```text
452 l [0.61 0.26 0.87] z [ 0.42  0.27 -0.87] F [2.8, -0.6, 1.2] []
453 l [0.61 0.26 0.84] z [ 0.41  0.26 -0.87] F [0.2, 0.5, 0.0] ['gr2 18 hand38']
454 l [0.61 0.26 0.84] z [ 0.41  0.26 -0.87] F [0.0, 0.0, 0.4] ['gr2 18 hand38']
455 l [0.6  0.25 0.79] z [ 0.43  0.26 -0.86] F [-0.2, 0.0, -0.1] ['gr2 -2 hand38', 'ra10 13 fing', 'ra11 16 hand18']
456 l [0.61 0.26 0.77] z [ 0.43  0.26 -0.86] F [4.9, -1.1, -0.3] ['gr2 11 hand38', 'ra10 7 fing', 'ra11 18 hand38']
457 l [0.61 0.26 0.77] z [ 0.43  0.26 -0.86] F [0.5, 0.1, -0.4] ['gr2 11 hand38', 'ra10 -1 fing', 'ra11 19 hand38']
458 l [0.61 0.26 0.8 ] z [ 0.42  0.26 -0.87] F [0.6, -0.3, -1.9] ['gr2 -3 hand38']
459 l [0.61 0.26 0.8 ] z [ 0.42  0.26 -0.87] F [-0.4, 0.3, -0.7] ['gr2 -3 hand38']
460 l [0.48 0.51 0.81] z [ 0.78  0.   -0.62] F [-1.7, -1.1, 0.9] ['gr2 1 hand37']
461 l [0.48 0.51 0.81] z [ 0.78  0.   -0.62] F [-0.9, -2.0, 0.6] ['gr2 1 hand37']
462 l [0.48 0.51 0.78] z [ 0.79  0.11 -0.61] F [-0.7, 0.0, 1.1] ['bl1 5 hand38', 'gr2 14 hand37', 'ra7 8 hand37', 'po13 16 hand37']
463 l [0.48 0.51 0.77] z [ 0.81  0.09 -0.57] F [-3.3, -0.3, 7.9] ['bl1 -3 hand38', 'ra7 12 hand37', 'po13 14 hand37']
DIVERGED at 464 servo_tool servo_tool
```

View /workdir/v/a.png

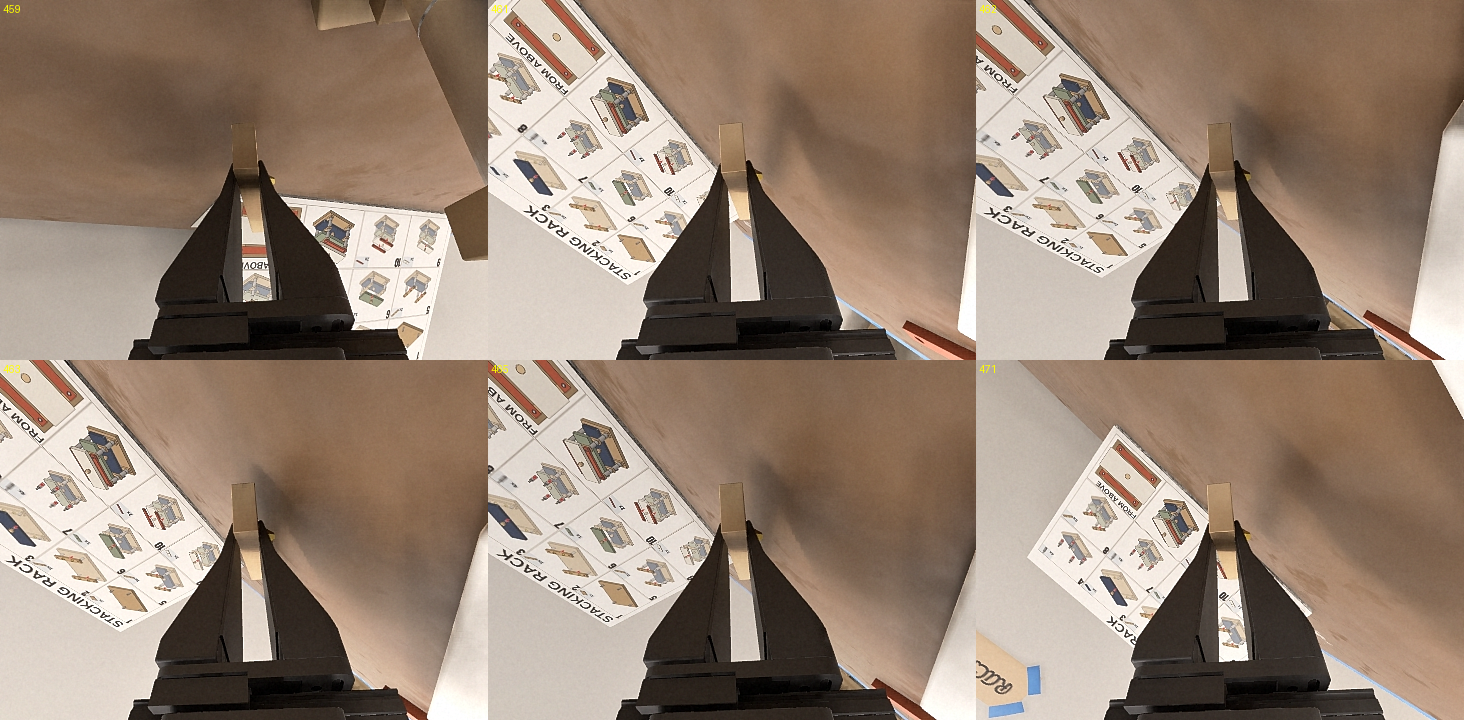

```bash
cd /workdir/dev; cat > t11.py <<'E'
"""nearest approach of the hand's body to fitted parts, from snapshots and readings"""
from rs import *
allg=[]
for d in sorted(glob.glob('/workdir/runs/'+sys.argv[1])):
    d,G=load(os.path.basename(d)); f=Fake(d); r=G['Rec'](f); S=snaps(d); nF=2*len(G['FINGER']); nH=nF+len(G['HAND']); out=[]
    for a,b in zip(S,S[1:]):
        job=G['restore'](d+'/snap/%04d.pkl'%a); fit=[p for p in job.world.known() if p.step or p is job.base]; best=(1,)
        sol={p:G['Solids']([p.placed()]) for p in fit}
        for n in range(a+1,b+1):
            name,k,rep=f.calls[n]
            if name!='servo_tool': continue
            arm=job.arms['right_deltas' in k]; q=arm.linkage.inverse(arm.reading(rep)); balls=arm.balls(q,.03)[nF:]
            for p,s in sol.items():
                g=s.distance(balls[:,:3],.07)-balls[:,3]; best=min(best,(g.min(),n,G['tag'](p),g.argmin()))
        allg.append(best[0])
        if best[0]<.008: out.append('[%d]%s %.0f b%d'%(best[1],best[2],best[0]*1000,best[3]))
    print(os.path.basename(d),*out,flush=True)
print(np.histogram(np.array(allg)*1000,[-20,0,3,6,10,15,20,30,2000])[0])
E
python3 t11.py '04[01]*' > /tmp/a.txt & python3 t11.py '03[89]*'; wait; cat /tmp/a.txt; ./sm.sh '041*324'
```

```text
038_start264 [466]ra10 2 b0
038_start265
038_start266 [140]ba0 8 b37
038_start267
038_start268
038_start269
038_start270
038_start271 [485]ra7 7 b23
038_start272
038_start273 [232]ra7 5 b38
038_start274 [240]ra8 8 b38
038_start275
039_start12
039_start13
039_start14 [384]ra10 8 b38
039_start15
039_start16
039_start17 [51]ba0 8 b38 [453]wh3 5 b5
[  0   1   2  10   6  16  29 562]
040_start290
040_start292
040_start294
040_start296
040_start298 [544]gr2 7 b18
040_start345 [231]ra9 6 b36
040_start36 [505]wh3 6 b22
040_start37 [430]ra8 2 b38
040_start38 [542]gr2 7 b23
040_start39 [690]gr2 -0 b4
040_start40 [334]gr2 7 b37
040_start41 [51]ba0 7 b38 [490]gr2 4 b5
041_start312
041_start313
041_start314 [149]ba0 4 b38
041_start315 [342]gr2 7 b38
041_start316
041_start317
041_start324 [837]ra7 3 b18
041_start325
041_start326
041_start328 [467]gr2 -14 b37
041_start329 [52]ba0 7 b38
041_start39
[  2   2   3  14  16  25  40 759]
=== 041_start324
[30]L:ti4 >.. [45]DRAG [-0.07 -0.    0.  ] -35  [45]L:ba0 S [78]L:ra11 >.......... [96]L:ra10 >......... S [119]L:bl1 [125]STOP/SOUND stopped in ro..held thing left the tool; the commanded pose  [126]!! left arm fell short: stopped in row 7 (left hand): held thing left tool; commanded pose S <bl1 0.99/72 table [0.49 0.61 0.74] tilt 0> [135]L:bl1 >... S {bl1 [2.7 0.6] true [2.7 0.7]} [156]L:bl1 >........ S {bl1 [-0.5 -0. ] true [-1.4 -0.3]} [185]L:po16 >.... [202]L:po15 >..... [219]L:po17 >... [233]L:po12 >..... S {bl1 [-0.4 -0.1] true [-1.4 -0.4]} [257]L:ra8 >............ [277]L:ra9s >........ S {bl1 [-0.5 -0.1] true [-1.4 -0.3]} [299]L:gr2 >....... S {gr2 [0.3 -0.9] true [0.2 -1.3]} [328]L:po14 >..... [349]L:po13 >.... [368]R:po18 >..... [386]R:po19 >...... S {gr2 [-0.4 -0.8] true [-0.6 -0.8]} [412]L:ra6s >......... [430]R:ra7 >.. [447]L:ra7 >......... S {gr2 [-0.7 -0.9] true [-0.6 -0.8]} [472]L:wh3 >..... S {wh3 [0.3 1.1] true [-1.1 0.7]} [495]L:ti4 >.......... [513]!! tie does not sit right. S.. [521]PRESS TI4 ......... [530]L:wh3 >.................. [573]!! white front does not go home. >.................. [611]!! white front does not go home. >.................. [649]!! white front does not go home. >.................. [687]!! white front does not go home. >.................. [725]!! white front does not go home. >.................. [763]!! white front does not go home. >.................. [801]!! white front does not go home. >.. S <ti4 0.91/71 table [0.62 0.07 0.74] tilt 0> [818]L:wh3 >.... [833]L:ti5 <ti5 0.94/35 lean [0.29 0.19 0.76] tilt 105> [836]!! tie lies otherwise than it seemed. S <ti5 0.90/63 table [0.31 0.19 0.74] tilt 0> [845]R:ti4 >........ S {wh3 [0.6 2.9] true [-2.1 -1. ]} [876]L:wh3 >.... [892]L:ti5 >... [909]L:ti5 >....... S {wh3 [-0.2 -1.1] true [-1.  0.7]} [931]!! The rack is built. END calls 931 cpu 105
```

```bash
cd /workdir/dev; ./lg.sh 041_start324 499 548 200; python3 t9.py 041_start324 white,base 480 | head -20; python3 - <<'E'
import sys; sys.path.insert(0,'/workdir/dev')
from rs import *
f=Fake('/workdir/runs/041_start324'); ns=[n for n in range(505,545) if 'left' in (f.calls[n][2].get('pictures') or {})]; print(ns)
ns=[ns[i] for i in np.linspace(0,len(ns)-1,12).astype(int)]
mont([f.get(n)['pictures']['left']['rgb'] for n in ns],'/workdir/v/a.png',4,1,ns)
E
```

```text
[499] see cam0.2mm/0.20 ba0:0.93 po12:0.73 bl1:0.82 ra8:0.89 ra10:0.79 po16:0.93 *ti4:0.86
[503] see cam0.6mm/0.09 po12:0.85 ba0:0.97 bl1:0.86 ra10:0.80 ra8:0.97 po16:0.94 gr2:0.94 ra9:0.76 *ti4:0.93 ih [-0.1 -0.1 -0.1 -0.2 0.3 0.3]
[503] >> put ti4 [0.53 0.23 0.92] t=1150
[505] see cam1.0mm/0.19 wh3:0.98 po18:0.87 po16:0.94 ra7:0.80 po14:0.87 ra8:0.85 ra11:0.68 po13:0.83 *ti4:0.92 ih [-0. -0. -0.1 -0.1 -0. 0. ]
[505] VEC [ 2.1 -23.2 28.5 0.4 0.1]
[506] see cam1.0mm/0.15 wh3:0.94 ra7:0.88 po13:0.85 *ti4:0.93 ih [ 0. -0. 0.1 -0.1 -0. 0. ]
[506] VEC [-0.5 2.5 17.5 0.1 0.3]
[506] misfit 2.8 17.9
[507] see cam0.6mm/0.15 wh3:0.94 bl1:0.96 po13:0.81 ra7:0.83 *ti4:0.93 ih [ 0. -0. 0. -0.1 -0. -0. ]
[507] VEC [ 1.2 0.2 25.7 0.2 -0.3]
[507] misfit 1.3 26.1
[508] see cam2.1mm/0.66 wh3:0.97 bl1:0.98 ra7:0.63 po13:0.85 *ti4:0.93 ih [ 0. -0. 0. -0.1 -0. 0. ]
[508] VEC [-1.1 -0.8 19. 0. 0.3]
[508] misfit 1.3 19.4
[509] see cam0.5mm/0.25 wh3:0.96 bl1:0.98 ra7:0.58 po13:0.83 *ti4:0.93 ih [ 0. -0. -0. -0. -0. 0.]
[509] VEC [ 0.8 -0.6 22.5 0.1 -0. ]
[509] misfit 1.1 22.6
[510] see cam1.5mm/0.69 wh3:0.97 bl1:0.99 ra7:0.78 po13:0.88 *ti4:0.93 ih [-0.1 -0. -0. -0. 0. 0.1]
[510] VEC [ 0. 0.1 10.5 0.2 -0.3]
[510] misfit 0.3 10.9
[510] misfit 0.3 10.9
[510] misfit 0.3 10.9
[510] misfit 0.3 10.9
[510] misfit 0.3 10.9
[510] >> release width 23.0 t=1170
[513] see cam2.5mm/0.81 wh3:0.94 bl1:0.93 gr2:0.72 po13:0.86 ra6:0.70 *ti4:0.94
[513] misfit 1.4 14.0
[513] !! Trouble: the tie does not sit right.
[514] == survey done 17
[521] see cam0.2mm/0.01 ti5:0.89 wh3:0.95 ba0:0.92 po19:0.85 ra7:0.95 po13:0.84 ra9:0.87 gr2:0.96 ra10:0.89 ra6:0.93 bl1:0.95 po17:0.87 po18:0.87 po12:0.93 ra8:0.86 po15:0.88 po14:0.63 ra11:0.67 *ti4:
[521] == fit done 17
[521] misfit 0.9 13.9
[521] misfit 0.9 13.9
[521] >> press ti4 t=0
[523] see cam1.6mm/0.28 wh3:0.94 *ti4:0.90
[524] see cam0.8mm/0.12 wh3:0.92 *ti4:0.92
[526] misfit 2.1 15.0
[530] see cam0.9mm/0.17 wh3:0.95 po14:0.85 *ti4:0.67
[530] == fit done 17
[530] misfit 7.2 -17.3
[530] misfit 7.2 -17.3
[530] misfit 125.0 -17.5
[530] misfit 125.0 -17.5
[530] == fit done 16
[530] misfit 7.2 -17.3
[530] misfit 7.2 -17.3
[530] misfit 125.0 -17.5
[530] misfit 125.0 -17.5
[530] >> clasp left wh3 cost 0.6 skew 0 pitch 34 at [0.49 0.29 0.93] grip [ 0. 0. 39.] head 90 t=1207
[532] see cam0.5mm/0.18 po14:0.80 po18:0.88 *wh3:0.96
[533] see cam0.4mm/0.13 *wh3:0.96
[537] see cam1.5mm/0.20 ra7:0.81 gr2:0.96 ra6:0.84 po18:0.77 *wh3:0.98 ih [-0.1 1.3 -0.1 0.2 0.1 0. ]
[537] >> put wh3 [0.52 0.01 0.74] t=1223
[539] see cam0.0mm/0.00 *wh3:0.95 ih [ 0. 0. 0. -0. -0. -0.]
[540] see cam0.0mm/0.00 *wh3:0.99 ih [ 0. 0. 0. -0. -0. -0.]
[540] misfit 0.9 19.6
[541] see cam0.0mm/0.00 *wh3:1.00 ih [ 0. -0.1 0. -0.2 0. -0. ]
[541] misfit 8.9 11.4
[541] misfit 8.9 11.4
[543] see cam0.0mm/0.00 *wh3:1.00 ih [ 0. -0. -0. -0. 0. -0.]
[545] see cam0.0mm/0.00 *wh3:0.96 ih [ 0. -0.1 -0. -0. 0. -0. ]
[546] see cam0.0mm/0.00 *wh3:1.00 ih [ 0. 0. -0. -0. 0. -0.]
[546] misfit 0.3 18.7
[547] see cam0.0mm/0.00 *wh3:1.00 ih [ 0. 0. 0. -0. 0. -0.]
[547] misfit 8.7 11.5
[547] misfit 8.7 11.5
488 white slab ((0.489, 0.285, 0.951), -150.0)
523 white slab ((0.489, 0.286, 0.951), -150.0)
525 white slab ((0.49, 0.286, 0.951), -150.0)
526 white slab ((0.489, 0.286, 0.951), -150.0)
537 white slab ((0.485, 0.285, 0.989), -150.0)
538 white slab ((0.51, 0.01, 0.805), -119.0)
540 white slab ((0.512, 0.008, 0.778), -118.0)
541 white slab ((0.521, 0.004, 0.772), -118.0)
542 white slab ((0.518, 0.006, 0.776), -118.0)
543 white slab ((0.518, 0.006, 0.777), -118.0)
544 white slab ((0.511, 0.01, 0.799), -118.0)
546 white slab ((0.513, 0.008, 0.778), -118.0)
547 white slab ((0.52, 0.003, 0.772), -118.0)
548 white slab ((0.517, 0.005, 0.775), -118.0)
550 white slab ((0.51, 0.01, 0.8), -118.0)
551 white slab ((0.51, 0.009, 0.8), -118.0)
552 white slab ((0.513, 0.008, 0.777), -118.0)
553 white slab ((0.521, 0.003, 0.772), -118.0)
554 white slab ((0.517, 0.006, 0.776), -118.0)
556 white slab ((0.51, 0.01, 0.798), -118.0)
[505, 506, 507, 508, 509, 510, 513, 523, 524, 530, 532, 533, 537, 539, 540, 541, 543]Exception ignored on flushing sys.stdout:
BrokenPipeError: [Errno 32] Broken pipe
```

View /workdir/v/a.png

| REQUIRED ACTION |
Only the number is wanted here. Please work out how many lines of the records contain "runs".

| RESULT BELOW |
2